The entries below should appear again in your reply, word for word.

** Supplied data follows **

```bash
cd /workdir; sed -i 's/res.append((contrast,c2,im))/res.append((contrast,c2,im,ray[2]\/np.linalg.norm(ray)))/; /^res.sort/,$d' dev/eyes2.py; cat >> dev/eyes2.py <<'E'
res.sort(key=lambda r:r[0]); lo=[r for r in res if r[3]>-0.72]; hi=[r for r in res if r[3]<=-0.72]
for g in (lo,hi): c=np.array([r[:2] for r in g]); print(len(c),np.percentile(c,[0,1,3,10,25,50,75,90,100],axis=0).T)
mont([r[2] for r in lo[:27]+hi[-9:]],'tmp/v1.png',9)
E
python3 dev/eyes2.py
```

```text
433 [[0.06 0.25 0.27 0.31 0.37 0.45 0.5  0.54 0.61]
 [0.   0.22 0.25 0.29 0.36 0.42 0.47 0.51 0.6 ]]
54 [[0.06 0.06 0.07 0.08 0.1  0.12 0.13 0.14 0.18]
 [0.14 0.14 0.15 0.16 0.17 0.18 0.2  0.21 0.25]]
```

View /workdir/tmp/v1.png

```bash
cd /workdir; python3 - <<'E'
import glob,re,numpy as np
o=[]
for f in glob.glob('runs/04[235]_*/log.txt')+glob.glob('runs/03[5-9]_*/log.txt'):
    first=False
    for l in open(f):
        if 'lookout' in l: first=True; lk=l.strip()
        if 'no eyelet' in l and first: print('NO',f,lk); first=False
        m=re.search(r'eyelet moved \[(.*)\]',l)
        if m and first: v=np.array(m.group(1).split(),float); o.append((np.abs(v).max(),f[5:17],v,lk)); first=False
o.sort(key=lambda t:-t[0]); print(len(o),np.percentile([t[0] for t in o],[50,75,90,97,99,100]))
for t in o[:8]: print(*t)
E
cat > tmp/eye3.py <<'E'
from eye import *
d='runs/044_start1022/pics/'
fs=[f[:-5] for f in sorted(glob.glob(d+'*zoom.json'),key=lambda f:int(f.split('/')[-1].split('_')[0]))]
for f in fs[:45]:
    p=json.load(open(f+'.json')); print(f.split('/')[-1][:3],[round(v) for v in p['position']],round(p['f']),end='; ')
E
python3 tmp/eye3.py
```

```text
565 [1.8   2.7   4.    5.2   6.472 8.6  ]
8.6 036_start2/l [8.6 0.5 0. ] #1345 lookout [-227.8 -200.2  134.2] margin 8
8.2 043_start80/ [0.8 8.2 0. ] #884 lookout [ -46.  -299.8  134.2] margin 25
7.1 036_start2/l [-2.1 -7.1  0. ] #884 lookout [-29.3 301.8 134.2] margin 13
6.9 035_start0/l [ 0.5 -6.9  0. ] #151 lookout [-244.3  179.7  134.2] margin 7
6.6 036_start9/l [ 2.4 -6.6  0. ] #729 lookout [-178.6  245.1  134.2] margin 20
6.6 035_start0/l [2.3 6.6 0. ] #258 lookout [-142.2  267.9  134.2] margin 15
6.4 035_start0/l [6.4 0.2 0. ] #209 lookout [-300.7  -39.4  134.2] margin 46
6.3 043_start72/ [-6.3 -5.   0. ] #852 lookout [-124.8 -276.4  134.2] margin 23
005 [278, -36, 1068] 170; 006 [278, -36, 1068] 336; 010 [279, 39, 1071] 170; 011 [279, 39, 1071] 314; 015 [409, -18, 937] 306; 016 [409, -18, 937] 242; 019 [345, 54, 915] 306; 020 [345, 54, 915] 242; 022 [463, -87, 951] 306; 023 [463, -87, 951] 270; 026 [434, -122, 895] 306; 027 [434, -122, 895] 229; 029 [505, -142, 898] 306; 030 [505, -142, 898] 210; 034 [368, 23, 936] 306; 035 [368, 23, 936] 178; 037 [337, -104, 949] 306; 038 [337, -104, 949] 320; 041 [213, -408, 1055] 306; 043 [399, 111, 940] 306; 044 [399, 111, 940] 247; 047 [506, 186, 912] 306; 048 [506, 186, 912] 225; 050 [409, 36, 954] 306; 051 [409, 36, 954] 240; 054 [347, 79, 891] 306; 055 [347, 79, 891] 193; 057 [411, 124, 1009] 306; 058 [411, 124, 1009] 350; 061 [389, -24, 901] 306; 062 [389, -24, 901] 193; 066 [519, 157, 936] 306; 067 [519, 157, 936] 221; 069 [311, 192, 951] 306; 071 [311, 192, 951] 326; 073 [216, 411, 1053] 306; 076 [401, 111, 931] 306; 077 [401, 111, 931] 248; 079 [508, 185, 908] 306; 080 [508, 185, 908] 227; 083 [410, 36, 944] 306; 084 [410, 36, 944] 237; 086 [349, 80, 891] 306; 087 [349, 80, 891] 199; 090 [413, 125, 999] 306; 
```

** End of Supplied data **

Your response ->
```bash
cd /workdir; sed -i 's/res.append((contrast,c2,im))/res.append((contrast,c2,im,ray[2]\/np.linalg.norm(ray)))/; /^res.sort/,$d' dev/eyes2.py; cat >> dev/eyes2.py <<'E'
res.sort(key=lambda r:r[0]); lo=[r for r in res if r[3]>-0.72]; hi=[r for r in res if r[3]<=-0.72]
for g in (lo,hi): c=np.array([r[:2] for r in g]); print(len(c),np.percentile(c,[0,1,3,10,25,50,75,90,100],axis=0).T)
mont([r[2] for r in lo[:27]+hi[-9:]],'tmp/v1.png',9)
E
python3 dev/eyes2.py
```

```text
433 [[0.06 0.25 0.27 0.31 0.37 0.45 0.5  0.54 0.61]
 [0.   0.22 0.25 0.29 0.36 0.42 0.47 0.51 0.6 ]]
54 [[0.06 0.06 0.07 0.08 0.1  0.12 0.13 0.14 0.18]
 [0.14 0.14 0.15 0.16 0.17 0.18 0.2  0.21 0.25]]
```

View /workdir/tmp/v1.png

```bash
cd /workdir; python3 - <<'E'
import glob,re,numpy as np
o=[]
for f in glob.glob('runs/04[235]_*/log.txt')+glob.glob('runs/03[5-9]_*/log.txt'):
    first=False
    for l in open(f):
        if 'lookout' in l: first=True; lk=l.strip()
        if 'no eyelet' in l and first: print('NO',f,lk); first=False
        m=re.search(r'eyelet moved \[(.*)\]',l)
        if m and first: v=np.array(m.group(1).split(),float); o.append((np.abs(v).max(),f[5:17],v,lk)); first=False
o.sort(key=lambda t:-t[0]); print(len(o),np.percentile([t[0] for t in o],[50,75,90,97,99,100]))
for t in o[:8]: print(*t)
E
cat > tmp/eye3.py <<'E'
from eye import *
d='runs/044_start1022/pics/'
fs=[f[:-5] for f in sorted(glob.glob(d+'*zoom.json'),key=lambda f:int(f.split('/')[-1].split('_')[0]))]
for f in fs[:45]:
    p=json.load(open(f+'.json')); print(f.split('/')[-1][:3],[round(v) for v in p['position']],round(p['f']),end='; ')
E
python3 tmp/eye3.py
```

```text
565 [1.8   2.7   4.    5.2   6.472 8.6  ]
8.6 036_start2/l [8.6 0.5 0. ] #1345 lookout [-227.8 -200.2  134.2] margin 8
8.2 043_start80/ [0.8 8.2 0. ] #884 lookout [ -46.  -299.8  134.2] margin 25
7.1 036_start2/l [-2.1 -7.1  0. ] #884 lookout [-29.3 301.8 134.2] margin 13
6.9 035_start0/l [ 0.5 -6.9  0. ] #151 lookout [-244.3  179.7  134.2] margin 7
6.6 036_start9/l [ 2.4 -6.6  0. ] #729 lookout [-178.6  245.1  134.2] margin 20
6.6 035_start0/l [2.3 6.6 0. ] #258 lookout [-142.2  267.9  134.2] margin 15
6.4 035_start0/l [6.4 0.2 0. ] #209 lookout [-300.7  -39.4  134.2] margin 46
6.3 043_start72/ [-6.3 -5.   0. ] #852 lookout [-124.8 -276.4  134.2] margin 23
005 [278, -36, 1068] 170; 006 [278, -36, 1068] 336; 010 [279, 39, 1071] 170; 011 [279, 39, 1071] 314; 015 [409, -18, 937] 306; 016 [409, -18, 937] 242; 019 [345, 54, 915] 306; 020 [345, 54, 915] 242; 022 [463, -87, 951] 306; 023 [463, -87, 951] 270; 026 [434, -122, 895] 306; 027 [434, -122, 895] 229; 029 [505, -142, 898] 306; 030 [505, -142, 898] 210; 034 [368, 23, 936] 306; 035 [368, 23, 936] 178; 037 [337, -104, 949] 306; 038 [337, -104, 949] 320; 041 [213, -408, 1055] 306; 043 [399, 111, 940] 306; 044 [399, 111, 940] 247; 047 [506, 186, 912] 306; 048 [506, 186, 912] 225; 050 [409, 36, 954] 306; 051 [409, 36, 954] 240; 054 [347, 79, 891] 306; 055 [347, 79, 891] 193; 057 [411, 124, 1009] 306; 058 [411, 124, 1009] 350; 061 [389, -24, 901] 306; 062 [389, -24, 901] 193; 066 [519, 157, 936] 306; 067 [519, 157, 936] 221; 069 [311, 192, 951] 306; 071 [311, 192, 951] 326; 073 [216, 411, 1053] 306; 076 [401, 111, 931] 306; 077 [401, 111, 931] 248; 079 [508, 185, 908] 306; 080 [508, 185, 908] 227; 083 [410, 36, 944] 306; 084 [410, 36, 944] 237; 086 [349, 80, 891] 306; 087 [349, 80, 891] 199; 090 [413, 125, 999] 306; 
```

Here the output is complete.